The modern CEO values marketing that can say: here is what customers are anxious about, here is what competitors are overclaiming, here is where our story is weak, and here is the whitespace we can own. That kind of strategic intelligence can shape product roadmaps, sales enablement, and board-level growth bets.

3. Better alignment with sales, product, and finance

One reason CEOs lose patience with marketing is that they see disconnects. Marketing launches campaigns sales did not ask for. Product teams ship features that the market does not understand. Finance sees spend but not confidence in returns. The CEO sits at the intersection of those tensions.

What they want instead is cross-functional alignment. They want marketing to improve sales conversations, strengthen product positioning, and make budget decisions easier to defend. When marketing operates as an integrated business partner, trust rises. When it operates in a silo, skepticism grows.

4. A brand that creates pricing power and resilience

Despite the pressure for near-term efficiency, CEOs have not abandoned brand. In fact, many understand that a strong brand lowers customer acquisition friction, improves win rates, and builds resilience during downturns. Research from the IPA’s effectiveness work and long-running analyses by experts associated with marketing effectiveness have repeatedly reinforced the value of balancing long-term brand building with short-term activation.

But CEOs do not want “brand” treated as a vague creative exercise. They want brand investment tied to preference, trust, differentiation, and commercial endurance. In other words, they want branding that matters in the marketplace—not branding as decoration.

5. Faster execution with smarter use of AI and data

The AI wave has changed executive expectations. CEOs now know that content production, analysis, testing, and workflow speed can improve significantly with the right systems. They do not expect miracles, but they do expect progress. If competitors are moving faster through automation, experimentation, and insight generation, the CEO will expect marketing to keep up.

At the same time, many marketing teams are still struggling with disconnected data, unclear governance, and inefficient processes. CEOs want speed with discipline—not uncontrolled tool adoption, but practical gains in productivity and decision quality.

Why Most Marketing Teams Aren’t Delivering

They are reporting activity instead of influence

Perhaps the biggest problem is that many teams still define success in terms of outputs rather than business influence. Campaigns launched, emails sent, events held, social reach achieved—none of these are meaningless, but none of them are enough on their own. CEOs are trying to steer a company, not simply evaluate hustle.

When marketing reports remain disconnected from commercial outcomes, executive confidence erodes. The team may be working hard, even brilliantly, yet appear misaligned because its language does not match the priorities of the leadership team.

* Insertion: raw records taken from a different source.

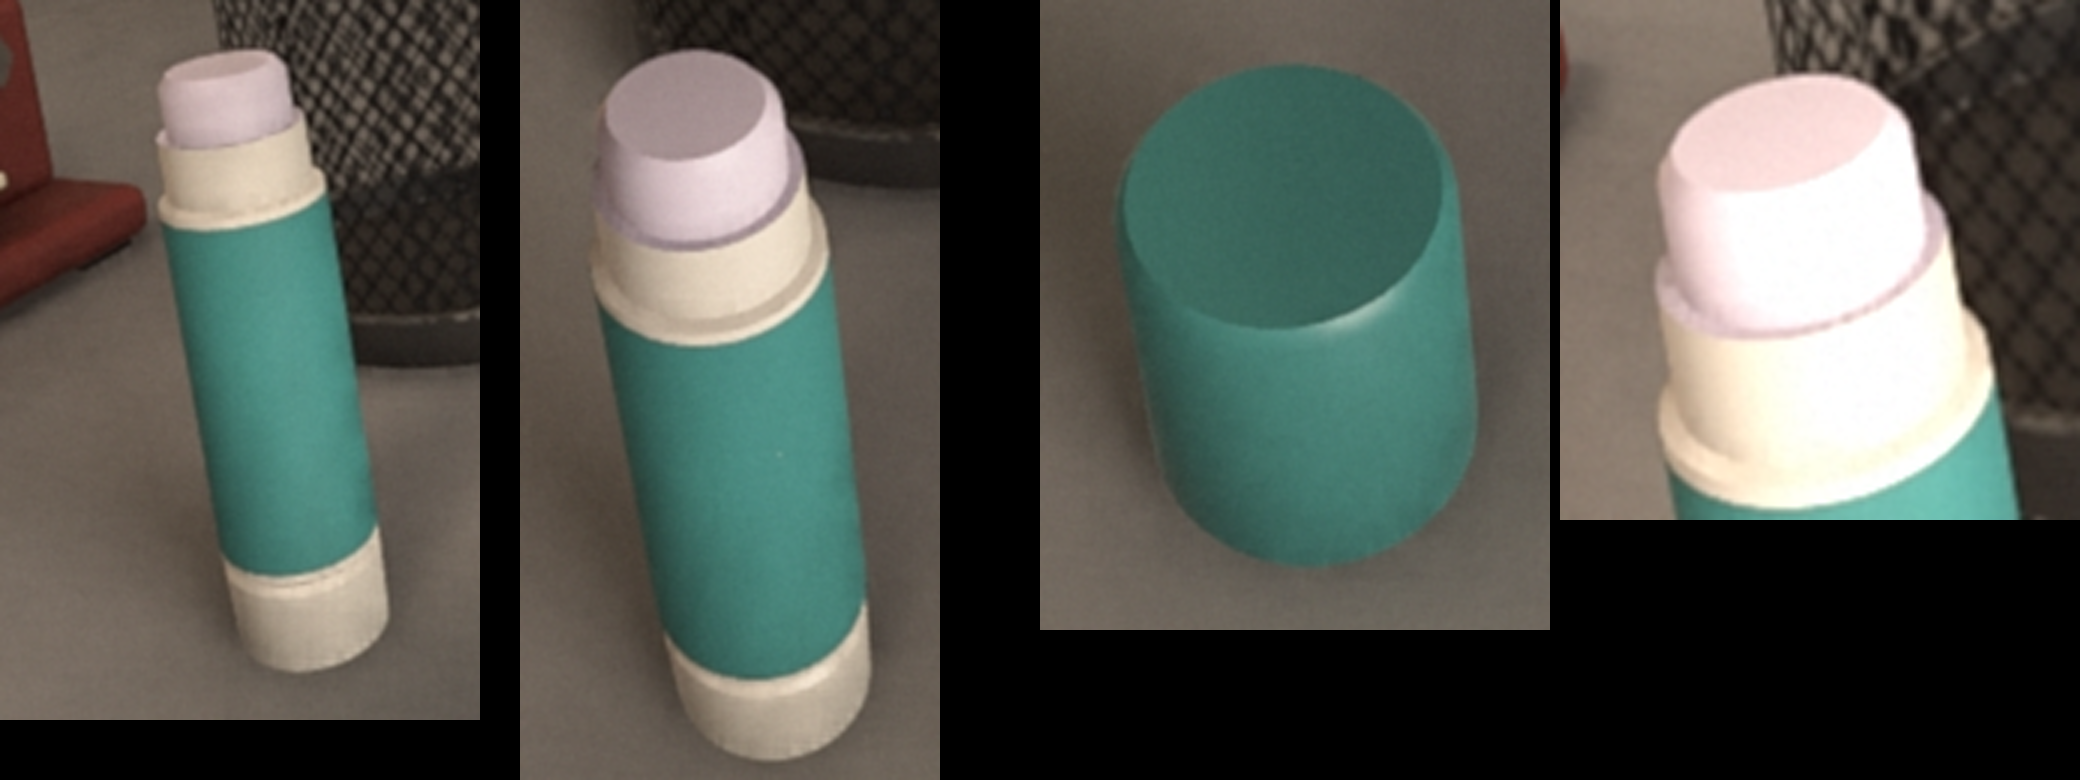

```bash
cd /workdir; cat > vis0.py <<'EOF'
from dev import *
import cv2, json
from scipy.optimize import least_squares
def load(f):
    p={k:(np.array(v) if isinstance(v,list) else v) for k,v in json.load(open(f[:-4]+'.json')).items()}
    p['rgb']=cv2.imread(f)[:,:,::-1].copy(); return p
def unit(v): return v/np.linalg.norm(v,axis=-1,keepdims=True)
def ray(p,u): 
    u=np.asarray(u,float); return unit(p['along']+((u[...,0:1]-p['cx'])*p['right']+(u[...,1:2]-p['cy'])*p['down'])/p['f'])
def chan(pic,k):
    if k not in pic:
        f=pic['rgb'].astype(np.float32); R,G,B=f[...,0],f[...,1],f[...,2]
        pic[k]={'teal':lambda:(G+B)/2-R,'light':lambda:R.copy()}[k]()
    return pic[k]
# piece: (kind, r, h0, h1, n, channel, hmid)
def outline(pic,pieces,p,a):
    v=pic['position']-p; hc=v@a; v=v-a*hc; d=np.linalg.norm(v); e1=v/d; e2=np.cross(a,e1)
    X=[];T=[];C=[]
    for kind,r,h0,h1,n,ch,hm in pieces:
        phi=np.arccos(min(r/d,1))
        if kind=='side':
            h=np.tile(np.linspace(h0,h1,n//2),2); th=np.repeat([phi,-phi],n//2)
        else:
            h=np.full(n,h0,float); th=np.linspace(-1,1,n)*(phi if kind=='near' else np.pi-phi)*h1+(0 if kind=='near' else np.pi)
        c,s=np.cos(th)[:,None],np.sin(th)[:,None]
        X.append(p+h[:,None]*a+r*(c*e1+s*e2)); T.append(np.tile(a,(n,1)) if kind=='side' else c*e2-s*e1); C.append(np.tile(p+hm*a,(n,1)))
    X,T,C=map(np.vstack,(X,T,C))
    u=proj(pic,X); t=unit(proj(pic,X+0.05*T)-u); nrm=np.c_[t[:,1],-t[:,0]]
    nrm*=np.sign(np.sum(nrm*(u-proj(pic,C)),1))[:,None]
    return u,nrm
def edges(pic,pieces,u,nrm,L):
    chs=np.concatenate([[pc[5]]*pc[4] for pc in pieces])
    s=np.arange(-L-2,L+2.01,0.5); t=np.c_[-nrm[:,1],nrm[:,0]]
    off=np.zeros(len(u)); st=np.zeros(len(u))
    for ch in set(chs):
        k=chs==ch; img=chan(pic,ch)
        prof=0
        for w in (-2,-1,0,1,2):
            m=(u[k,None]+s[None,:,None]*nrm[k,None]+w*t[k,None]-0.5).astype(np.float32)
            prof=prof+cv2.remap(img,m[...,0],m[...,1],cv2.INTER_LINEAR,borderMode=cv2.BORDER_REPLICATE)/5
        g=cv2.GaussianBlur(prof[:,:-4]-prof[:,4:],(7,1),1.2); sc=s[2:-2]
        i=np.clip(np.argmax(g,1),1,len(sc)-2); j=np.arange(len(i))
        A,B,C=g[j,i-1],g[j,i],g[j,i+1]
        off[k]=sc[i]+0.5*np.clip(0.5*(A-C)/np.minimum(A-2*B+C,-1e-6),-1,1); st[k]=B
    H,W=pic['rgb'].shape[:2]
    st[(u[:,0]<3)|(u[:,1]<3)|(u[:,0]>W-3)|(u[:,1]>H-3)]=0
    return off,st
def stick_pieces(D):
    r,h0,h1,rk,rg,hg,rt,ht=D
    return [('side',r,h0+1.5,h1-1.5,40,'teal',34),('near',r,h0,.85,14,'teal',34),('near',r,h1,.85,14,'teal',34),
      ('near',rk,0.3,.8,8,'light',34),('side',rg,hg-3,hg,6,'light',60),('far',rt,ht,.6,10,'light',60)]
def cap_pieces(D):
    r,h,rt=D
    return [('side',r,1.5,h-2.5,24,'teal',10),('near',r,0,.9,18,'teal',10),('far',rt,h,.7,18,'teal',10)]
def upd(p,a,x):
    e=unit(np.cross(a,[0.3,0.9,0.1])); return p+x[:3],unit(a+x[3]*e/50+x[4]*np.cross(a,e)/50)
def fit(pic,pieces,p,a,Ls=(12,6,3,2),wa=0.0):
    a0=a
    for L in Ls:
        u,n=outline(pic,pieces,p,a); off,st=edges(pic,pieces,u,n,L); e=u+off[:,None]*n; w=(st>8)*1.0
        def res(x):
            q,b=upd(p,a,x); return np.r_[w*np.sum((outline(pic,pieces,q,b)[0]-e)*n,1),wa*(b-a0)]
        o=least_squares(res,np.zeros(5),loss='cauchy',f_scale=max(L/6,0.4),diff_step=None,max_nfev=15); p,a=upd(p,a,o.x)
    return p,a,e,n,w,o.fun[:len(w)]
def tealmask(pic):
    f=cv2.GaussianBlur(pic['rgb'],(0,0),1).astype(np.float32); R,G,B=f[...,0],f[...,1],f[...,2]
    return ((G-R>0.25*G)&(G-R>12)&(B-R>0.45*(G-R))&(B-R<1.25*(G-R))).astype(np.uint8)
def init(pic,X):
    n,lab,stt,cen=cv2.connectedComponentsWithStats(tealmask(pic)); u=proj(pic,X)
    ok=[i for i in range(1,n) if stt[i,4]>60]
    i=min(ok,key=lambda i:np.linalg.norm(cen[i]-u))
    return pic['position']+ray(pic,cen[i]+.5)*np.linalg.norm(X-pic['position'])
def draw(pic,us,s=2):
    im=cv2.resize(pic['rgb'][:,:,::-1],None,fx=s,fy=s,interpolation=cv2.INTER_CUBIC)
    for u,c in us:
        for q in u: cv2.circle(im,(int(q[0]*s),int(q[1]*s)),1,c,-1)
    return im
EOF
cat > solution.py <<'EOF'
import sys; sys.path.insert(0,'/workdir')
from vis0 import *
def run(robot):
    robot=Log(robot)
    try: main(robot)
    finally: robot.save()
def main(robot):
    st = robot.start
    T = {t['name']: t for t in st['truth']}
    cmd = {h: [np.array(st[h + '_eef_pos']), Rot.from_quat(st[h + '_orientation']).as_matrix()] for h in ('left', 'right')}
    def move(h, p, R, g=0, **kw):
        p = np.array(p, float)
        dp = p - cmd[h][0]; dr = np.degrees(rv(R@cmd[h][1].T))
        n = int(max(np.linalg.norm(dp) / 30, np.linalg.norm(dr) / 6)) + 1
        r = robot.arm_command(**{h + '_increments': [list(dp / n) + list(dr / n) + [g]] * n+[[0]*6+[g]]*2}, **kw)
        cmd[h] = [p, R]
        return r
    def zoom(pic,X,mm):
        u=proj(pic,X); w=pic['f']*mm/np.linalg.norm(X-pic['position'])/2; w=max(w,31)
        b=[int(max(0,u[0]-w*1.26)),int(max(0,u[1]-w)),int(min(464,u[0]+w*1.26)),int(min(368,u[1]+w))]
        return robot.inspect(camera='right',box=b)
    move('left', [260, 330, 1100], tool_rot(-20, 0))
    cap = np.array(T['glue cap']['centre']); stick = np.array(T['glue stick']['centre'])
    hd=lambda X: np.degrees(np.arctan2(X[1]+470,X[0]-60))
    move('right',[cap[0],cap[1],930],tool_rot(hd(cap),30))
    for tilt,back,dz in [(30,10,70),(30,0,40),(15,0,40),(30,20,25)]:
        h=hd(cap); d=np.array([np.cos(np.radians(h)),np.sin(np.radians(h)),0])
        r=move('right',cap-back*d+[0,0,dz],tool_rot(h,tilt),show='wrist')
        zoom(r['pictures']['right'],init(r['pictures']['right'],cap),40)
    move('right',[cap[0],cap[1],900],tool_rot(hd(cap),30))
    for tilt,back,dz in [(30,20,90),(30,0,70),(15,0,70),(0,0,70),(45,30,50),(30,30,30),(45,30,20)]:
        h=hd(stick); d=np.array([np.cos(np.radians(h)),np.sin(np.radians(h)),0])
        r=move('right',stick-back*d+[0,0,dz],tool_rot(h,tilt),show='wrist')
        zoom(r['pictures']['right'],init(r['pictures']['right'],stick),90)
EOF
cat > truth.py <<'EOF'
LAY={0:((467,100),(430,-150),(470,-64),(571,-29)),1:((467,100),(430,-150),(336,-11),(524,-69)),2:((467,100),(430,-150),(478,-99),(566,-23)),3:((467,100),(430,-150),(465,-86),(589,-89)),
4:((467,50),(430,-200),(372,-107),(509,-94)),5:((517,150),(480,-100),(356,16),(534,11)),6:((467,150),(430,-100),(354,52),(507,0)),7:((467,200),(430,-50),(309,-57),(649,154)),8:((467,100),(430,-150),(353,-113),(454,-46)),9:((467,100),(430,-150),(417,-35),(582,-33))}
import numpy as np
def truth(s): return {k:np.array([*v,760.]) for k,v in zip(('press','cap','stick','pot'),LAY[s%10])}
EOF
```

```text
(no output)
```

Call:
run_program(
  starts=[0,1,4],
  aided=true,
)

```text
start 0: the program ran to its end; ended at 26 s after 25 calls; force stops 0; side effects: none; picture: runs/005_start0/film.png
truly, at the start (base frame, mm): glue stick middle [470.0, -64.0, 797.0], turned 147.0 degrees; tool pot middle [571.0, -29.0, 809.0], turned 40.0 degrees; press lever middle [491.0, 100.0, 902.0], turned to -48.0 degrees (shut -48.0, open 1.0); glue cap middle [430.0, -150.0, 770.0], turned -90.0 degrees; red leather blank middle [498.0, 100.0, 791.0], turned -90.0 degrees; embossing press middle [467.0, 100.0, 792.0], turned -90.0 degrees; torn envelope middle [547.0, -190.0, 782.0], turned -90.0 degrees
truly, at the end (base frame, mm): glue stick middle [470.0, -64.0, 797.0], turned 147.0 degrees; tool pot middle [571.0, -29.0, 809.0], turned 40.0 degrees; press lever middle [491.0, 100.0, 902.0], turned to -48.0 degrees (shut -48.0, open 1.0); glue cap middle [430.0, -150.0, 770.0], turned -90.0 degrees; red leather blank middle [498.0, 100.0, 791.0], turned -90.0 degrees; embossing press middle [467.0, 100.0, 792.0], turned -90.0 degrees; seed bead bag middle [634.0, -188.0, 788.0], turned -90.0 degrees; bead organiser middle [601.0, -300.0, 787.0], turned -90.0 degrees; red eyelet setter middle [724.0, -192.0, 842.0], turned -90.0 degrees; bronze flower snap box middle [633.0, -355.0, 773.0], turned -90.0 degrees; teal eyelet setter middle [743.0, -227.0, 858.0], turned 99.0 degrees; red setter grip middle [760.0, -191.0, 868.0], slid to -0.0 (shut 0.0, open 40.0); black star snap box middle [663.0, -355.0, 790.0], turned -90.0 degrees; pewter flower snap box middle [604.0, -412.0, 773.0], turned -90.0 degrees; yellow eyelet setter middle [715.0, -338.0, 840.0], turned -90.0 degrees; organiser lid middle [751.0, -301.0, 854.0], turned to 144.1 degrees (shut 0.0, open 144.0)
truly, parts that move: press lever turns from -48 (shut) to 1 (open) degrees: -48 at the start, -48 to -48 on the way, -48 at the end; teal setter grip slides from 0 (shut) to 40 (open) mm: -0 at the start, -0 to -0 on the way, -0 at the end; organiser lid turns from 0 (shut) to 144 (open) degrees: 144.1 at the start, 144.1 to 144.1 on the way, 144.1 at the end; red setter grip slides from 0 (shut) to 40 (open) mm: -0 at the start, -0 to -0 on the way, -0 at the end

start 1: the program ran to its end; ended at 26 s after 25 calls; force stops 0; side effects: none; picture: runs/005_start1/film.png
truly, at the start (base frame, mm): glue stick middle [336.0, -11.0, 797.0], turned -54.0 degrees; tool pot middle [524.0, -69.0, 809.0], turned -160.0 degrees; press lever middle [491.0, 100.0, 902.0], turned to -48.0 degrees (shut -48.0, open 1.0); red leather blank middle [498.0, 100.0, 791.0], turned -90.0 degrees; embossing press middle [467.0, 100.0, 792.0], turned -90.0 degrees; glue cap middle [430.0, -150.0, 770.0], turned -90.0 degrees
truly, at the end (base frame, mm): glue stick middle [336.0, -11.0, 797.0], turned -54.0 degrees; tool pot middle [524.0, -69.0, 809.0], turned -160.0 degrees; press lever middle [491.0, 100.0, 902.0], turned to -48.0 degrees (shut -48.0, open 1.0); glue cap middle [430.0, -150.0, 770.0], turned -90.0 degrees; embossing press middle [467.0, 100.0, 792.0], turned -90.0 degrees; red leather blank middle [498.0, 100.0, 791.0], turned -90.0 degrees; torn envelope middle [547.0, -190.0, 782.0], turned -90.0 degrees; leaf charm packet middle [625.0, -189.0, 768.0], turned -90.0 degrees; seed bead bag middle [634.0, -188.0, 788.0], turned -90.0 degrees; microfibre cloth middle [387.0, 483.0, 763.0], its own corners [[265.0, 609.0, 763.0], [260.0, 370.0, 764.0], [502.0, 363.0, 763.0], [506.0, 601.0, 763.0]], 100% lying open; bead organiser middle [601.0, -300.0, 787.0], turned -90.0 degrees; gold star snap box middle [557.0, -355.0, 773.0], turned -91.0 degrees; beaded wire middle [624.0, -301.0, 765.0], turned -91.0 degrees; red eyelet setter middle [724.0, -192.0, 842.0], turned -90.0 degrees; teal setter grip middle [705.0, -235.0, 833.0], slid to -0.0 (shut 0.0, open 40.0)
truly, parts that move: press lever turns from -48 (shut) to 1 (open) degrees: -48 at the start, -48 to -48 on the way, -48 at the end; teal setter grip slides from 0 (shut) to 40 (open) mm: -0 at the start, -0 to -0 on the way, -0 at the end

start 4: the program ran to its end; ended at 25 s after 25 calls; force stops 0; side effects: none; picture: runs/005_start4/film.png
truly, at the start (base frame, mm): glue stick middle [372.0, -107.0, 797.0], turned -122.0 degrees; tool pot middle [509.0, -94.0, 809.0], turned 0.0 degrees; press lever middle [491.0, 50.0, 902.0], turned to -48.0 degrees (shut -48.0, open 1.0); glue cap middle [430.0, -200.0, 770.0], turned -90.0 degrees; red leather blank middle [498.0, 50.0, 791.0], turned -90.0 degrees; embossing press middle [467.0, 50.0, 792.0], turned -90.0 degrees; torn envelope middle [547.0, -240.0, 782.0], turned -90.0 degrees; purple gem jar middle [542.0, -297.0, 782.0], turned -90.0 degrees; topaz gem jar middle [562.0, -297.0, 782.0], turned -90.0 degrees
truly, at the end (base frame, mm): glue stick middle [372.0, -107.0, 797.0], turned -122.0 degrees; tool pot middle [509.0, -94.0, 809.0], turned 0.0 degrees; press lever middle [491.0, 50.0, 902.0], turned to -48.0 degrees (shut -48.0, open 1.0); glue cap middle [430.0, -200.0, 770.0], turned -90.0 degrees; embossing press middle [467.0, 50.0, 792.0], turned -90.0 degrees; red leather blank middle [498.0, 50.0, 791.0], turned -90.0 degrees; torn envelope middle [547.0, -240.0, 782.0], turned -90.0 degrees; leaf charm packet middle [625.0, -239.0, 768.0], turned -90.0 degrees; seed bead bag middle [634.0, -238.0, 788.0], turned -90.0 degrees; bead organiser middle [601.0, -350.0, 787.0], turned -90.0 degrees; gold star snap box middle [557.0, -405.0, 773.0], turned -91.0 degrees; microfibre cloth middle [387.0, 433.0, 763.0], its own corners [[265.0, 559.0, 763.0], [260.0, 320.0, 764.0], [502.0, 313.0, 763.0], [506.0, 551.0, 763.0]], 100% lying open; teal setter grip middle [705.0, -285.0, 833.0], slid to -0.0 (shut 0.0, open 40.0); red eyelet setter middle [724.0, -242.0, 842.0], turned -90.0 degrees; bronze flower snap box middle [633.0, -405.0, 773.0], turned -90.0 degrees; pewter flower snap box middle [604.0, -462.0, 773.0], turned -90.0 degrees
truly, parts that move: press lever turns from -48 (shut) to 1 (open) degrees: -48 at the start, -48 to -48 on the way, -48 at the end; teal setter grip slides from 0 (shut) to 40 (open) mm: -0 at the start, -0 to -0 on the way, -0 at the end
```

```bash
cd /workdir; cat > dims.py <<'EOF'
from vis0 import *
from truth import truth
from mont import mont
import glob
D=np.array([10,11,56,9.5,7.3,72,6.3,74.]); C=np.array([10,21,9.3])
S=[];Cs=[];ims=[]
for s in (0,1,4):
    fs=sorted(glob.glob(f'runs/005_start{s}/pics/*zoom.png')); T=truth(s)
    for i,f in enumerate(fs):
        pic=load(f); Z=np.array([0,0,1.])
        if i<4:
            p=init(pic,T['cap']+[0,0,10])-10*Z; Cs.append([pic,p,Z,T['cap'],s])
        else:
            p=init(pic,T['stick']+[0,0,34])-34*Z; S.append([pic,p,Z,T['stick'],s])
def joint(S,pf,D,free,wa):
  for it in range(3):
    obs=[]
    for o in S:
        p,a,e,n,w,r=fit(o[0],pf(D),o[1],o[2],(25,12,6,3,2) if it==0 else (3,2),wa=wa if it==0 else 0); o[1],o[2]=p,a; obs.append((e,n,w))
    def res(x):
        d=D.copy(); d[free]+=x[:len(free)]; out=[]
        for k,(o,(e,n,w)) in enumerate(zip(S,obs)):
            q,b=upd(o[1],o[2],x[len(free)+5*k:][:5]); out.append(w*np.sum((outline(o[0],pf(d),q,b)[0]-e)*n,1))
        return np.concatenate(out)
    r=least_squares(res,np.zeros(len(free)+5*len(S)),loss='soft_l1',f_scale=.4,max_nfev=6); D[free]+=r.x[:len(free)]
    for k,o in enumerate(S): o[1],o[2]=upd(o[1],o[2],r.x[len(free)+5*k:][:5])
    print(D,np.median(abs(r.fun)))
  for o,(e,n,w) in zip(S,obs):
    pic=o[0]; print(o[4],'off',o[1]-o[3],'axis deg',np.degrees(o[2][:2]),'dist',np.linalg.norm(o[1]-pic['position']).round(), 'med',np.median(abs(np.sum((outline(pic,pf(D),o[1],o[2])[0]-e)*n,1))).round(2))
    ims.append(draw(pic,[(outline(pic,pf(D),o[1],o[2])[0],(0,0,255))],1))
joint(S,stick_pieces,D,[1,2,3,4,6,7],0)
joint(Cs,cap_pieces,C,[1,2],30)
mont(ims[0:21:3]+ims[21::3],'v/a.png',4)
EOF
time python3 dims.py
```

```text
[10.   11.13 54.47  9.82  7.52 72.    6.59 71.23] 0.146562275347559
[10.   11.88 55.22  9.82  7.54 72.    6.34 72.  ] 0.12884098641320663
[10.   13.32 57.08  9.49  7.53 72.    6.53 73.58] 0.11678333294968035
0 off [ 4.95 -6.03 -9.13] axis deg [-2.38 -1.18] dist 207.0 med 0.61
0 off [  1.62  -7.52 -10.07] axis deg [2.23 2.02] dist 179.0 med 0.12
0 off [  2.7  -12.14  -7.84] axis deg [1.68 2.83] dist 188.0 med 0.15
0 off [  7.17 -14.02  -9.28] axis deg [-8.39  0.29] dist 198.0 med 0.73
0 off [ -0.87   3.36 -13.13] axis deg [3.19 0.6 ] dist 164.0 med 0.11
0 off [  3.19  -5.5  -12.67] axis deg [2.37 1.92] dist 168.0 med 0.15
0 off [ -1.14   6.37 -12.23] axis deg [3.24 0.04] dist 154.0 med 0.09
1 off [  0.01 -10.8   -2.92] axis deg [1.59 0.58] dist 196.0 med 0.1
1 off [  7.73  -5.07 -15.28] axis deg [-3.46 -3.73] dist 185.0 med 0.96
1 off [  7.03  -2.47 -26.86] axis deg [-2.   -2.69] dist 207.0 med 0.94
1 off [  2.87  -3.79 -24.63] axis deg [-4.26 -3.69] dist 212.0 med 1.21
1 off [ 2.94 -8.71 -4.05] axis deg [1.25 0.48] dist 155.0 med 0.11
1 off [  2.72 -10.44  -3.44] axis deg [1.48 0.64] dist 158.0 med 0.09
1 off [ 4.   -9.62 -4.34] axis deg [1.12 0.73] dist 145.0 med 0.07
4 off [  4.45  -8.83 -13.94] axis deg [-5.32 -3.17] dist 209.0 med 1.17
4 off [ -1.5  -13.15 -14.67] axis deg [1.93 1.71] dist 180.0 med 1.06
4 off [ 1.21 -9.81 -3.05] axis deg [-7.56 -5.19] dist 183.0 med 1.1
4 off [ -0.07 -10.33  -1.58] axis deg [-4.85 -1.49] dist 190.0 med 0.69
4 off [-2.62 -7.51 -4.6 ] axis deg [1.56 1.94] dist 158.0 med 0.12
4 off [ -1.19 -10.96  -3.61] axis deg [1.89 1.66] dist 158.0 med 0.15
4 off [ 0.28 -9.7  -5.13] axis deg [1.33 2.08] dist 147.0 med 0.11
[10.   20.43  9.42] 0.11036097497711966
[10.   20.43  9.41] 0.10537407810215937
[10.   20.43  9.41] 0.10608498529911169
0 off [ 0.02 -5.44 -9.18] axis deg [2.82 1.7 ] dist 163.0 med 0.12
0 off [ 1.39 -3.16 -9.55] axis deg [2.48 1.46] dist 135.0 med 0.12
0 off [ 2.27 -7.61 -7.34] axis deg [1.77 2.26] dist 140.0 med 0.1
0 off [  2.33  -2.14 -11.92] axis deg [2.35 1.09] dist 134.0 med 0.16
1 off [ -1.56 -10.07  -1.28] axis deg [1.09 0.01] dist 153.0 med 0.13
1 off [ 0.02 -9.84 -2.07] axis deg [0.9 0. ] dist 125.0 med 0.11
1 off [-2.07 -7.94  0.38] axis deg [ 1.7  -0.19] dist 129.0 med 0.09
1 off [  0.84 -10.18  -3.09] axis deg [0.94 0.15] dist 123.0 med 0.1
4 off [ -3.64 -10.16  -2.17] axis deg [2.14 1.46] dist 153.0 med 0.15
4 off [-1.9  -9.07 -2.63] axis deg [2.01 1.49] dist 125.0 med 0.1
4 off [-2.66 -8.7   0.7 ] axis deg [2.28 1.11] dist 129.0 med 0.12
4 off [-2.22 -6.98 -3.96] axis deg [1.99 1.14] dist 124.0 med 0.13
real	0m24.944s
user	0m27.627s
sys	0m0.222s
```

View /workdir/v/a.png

They are organized around channels, not customer journeys

In too many organizations, paid media, content, web, brand, operations, product marketing, and lifecycle sit beside each other rather than around the customer. This can create fragmented experiences and inefficient spending. Buyers do not experience a company as internal departments. They experience one brand, one value proposition, one journey.

CEOs notice when that journey breaks down—especially when acquisition rises but conversion or retention lags.

They lack credible measurement frameworks

Attribution is still hard. Multi-touch journeys, privacy changes, dark social influence, offline effects, channel overlap, and long sales cycles all complicate measurement. But complexity is not an excuse for weak rigor. CEOs can tolerate imperfect measurement more than they can tolerate unclear thinking.

The strongest teams build a measurement model that combines attribution, media mix insight, pipeline analysis, cohort behavior, conversion quality, and customer economics. The weakest teams keep promising certainty they cannot produce.